7 minutes de lecture 16 févr. 2021

            Un système de messagerie vocale sur fond de ciel bleu

Comment un cadre robuste de dénonciation peut-il contribuer à la création de valeur à long terme?

Par Andrew Gordon

Leader mondial d’EY, Services de juricomptabilité et de soutien à l’intégrité

Leader mondial en juricomptabilité, concentrant ses efforts sur l’aide aux entreprises pour qu’elles renforcent leur stratégie d’intégrité de façon à mieux prévoir les risques et à les atténuer.

7 minutes de lecture 16 févr. 2021

Les programmes de dénonciation efficaces ne sont pas uniquement justifiés d’un point de vue légal et éthique, ils permettent également aux entreprises de se distinguer nettement de leurs concurrents.

En bref

  • L’importance que joue la dénonciation dans la mise au jour des actes répréhensibles va vraisemblablement s’accroître alors que les organisations relèvent les défis que pose la pandémie de COVID‑19.
  • Il incombe aux entreprises et à leurs dirigeants de créer la bonne « culture de prise de parole » pour permettre aux dénonciateurs de se manifester.
  • Les programmes de dénonciation forment le pilier central du cadre de gouvernance d’une organisation et peuvent contribuer à la création de valeur à long terme.

La maxime picturale japonaise des trois singes de la sagesse (le premier se couvre les yeux, le deuxième, la bouche et le troisième, les oreilles) incarne le principe de « ne rien voir, ne rien entendre, ne rien dire ». Différentes significations sont accolées aux singes et à la maxime, mais celle qui est la plus souvent évoquée se rapporte au fait que les gens ferment les yeux sur les irrégularités.

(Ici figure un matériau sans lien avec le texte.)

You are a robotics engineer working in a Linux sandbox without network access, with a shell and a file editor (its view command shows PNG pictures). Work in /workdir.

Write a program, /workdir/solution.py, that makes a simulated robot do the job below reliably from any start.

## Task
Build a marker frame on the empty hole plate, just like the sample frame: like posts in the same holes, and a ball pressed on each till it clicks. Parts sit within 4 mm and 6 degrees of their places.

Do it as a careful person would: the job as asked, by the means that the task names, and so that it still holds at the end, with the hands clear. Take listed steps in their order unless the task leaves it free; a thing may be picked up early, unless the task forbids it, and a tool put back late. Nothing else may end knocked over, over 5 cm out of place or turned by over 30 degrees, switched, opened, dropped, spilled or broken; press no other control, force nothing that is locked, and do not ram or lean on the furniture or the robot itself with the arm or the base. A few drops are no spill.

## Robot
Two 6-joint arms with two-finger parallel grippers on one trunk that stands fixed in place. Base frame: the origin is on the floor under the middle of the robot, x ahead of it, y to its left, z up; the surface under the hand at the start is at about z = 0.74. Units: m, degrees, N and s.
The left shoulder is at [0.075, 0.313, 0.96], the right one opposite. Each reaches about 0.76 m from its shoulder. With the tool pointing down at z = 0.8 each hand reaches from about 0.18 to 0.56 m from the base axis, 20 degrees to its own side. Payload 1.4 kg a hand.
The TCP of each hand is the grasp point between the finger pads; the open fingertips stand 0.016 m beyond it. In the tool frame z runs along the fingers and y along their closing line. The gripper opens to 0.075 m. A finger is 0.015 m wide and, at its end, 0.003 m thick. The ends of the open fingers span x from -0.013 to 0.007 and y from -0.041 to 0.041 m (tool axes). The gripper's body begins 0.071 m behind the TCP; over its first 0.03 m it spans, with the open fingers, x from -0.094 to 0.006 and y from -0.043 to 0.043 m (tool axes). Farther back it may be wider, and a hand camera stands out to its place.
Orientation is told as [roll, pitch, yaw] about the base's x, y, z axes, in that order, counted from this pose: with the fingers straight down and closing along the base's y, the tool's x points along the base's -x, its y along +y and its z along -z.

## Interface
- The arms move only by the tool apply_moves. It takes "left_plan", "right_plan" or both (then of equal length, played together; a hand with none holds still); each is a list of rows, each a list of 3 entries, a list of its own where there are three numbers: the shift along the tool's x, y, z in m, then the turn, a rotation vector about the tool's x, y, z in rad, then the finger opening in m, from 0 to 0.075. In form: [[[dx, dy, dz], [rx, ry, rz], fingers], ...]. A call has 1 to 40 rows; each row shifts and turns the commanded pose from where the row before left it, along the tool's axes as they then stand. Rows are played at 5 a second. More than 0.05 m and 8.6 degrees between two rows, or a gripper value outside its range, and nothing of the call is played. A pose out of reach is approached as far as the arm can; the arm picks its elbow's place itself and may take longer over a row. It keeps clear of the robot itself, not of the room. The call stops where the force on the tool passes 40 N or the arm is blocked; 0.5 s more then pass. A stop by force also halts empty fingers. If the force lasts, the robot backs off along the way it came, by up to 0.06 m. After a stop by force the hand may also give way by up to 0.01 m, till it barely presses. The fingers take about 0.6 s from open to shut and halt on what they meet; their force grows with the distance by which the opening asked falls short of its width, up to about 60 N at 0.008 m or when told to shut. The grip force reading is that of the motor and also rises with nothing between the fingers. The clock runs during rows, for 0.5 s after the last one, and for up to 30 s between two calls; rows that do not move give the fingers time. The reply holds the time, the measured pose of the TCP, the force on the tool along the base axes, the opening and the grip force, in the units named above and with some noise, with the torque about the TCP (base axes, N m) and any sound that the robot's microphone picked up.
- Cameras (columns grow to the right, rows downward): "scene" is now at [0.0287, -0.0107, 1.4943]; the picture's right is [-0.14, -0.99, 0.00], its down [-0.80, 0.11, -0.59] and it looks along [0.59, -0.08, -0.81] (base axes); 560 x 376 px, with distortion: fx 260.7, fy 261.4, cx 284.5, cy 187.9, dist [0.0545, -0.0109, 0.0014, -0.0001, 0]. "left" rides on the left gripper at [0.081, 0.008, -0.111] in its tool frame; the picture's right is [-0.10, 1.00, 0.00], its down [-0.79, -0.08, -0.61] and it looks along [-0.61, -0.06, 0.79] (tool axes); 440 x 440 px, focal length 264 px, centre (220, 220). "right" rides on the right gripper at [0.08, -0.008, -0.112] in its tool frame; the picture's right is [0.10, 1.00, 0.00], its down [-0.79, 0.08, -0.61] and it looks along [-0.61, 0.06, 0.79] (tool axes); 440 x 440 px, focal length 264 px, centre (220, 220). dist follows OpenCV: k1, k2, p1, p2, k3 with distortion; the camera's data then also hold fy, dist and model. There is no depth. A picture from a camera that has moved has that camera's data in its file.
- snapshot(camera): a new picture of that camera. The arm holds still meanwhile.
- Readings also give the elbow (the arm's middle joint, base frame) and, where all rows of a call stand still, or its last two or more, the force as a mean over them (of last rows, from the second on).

Heureusement, les gens veulent de plus en plus prendre la parole lorsqu’ils voient des actes répréhensibles ou en entendent parler, c’est pourquoi les organisations ne doivent plus seulement souhaiter aider les dénonciateurs, elles doivent passer à l’acte.

Parallèlement, la pandémie de COVID‑19 a amené son lot de défis pour les organisations qui veulent établir un cadre robuste d’intégrité, y compris des procédures de dénonciation, et en assurer l’application. Les politiques et les procédures doivent être examinées en prenant en considération que la main‑d’œuvre est de plus en plus dispersée et en télétravail. À la question Est‑ce le moment de vérité pour l’intégrité des entreprises? du rapport mondial d’EY sur l’intégrité (EY Global Integrity Report (pdf)), neuf répondants sur dix croient que la pandémie présente un risque accru de non-respect d’une conduite éthique des affaires au sein de leur organisation.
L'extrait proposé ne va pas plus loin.